Jelang Libur Idul Adha 2025: Waspada Koreksi IHSG, Cermati Saham Pilihan!

Pada Kamis, 5 Juni 2025, sehari sebelum libur Hari Raya Idul Adha, Indeks Harga Saham Gabungan (IHSG) diproyeksikan akan mengalami koreksi dan bergerak di kisaran 6.713 hingga 7.009.

Analisis IHSG

Berdasarkan data dari Bursa Efek Indonesia (BEI) pada Rabu, 4 Juni 2025, IHSG berhasil menguat 0,34% dan ditutup di level 7.069. Meskipun terjadi penguatan, jumlah saham yang menguat (321 saham) sedikit lebih banyak dibandingkan yang melemah (292 saham), dengan 192 saham stagnan. Kapitalisasi pasar tercatat sebesar Rp12.289 triliun.

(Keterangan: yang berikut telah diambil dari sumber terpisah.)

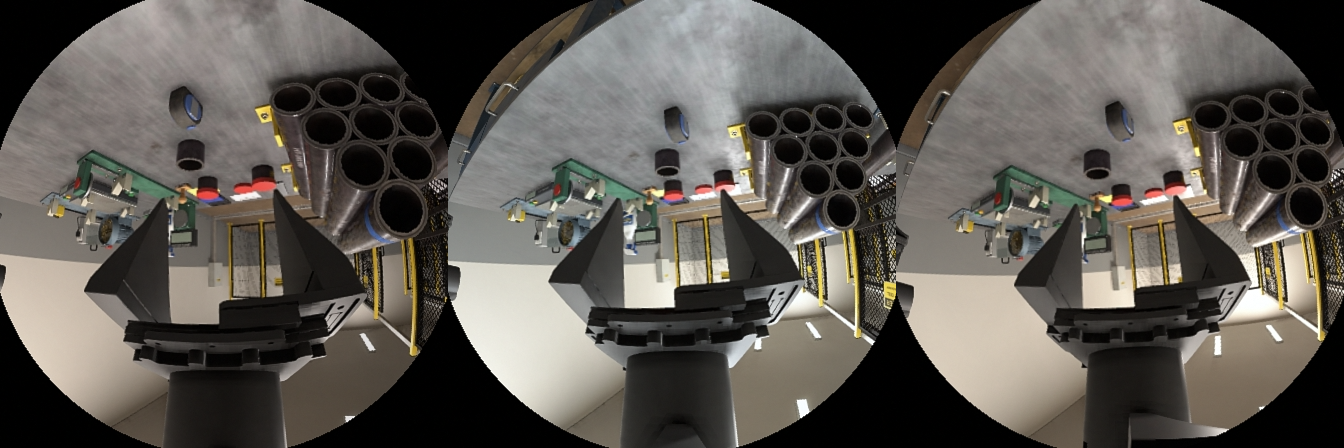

Tim Analis MNC Sekuritas berpendapat bahwa meskipun IHSG menguat, penguatan tersebut diperkirakan terbatas dan kemungkinan besar akan kembali bergerak dalam rentang koreksi. Mereka memperkirakan IHSG akan menguji level 7.095-7.115, namun tetap mewaspadai potensi penurunan ke area support.

Level Penting IHSG

  • Support: 7.009, 6.945
  • Resistance: 7.263, 7.324

Rekomendasi Saham Pilihan

MNC Sekuritas merekomendasikan beberapa saham dengan strategi berbeda untuk perdagangan hari ini:

  • DEWA – Spec Buy Saham ini menguat 15,06% ke level 191 dengan volume pembelian yang meningkat. Diperkirakan DEWA sedang dalam fase penguatan lanjutan.

    • Spec Buy: 180-188
    • Target Price: 199, 206
    • Stoploss: di bawah 172
  • DOID – Buy on Weakness Saham ini terkoreksi 0,82% ke level 486 namun masih didominasi volume pembelian. DOID diperkirakan masih rawan berbalik terkoreksi.

    • Buy on Weakness: 440-466
    • Target Price: 525, 575
    • Stoploss: di bawah 430
  • ITMG – Buy on Weakness ITMG menguat 0,45% ke level 22.300 dengan munculnya volume pembelian. Selama ITMG bertahan di atas 22.025, saham ini berpotensi melanjutkan penguatan.

    • Buy on Weakness: 22.100-22.250
    • Target Price: 22.600, 22.900
    • Stoploss: di bawah 22.025
  • PGEO – Buy on Weakness PGEO terkoreksi 0,38% ke level 1.310 dengan adanya tekanan jual. Diperkirakan PGEO masih rawan melanjutkan koreksinya.

    • Buy on Weakness: 1.190-1.260
    • Target Price: 1.440, 1.555
    • Stoploss: di bawah 1.125

Penting: Informasi ini bukan ajakan untuk membeli atau menjual saham. Keputusan investasi sepenuhnya berada di tangan Anda.